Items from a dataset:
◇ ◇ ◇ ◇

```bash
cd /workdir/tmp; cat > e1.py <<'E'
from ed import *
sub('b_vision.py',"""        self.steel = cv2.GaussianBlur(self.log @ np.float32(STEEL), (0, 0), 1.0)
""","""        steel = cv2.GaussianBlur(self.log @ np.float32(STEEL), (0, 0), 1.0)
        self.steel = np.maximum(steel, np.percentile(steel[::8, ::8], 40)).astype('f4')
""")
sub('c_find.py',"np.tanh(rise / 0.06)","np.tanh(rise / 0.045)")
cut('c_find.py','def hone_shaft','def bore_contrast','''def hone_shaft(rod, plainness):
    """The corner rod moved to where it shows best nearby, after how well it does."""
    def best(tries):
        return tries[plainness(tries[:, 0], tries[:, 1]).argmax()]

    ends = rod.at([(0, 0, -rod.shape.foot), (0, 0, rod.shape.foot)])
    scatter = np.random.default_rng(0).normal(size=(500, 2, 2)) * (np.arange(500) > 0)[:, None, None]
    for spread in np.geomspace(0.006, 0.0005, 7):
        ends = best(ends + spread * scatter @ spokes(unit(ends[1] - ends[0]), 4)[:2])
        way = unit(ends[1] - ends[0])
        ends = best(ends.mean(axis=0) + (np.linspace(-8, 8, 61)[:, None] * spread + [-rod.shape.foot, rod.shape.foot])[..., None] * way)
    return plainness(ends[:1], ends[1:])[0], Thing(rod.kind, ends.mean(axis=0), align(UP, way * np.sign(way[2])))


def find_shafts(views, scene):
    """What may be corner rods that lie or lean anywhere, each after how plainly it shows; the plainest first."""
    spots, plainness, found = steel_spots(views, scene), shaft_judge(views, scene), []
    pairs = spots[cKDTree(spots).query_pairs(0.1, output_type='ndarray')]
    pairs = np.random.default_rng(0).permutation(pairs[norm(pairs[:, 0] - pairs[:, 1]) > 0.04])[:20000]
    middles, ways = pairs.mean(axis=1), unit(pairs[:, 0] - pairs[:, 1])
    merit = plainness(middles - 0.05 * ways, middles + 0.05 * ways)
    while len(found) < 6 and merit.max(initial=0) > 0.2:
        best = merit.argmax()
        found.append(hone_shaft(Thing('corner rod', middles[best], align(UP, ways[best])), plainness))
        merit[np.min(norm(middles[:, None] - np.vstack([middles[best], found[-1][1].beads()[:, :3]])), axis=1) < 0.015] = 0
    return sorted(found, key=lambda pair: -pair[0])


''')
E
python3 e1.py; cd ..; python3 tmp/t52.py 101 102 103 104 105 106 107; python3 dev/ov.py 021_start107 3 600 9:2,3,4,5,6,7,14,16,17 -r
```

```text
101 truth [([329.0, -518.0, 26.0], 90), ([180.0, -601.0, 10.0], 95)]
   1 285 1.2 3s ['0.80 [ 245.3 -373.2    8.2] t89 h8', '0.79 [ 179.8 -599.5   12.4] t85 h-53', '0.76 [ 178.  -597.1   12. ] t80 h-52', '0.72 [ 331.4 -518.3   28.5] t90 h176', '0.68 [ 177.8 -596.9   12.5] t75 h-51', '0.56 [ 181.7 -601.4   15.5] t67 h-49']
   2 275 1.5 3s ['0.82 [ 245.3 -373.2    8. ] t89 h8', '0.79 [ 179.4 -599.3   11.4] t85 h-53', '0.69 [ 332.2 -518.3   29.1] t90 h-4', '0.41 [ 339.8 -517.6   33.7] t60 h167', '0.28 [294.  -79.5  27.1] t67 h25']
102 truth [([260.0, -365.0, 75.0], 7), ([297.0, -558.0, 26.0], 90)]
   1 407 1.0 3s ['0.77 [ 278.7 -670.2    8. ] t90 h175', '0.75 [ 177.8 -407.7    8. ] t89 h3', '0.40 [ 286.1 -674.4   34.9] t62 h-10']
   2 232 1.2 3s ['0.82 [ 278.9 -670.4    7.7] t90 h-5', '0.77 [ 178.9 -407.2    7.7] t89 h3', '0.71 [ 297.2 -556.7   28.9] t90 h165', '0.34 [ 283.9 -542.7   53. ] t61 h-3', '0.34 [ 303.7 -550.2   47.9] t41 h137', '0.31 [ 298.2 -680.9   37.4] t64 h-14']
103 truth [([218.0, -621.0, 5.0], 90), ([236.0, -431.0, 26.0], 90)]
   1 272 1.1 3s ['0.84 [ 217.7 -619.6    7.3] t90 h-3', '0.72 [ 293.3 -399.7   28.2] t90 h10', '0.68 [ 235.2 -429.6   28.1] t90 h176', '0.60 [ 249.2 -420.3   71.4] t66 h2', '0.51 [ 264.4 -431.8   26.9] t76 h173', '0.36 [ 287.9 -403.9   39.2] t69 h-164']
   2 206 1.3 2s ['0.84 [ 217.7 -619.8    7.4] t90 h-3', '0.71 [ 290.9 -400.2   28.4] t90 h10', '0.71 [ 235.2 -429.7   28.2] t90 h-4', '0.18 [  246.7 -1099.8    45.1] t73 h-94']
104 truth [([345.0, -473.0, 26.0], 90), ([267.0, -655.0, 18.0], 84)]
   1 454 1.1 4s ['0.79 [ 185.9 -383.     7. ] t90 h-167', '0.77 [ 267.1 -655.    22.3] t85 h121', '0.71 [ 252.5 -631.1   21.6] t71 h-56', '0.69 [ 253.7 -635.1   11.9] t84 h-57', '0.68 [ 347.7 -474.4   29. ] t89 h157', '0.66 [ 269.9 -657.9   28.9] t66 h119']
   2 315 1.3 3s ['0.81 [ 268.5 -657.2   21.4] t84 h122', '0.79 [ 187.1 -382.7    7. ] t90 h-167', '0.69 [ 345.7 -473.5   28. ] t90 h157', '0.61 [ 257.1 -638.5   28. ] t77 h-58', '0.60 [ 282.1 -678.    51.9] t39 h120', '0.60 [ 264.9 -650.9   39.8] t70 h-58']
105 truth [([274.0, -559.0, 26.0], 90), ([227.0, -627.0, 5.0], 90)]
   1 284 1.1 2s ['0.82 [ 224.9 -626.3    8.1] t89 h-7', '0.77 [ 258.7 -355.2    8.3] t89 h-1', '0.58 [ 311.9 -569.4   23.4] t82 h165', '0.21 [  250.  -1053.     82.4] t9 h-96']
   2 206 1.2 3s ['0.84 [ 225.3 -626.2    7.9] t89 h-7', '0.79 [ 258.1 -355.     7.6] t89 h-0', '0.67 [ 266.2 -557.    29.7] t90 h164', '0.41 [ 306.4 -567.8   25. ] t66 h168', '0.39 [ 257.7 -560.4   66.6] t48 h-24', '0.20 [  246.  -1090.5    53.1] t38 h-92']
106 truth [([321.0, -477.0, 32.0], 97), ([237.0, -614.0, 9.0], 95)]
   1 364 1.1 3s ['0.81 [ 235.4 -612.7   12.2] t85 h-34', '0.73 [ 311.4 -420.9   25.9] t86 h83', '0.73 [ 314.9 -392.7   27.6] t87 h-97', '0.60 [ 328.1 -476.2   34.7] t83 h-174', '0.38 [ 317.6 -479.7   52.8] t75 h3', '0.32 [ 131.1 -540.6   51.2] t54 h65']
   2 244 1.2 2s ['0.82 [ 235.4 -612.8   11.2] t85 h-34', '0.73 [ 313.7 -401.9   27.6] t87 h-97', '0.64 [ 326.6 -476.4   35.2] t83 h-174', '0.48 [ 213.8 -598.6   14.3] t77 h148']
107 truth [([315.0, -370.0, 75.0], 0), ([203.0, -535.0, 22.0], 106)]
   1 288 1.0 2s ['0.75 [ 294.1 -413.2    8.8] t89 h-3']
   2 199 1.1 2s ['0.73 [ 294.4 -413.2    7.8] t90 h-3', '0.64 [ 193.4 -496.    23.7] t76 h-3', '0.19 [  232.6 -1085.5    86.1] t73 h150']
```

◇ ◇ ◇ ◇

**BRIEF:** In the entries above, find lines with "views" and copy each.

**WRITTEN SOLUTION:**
def find_shafts(views, scene):
    spots, plainness, found = steel_spots(views, scene), shaft_judge(views, scene), []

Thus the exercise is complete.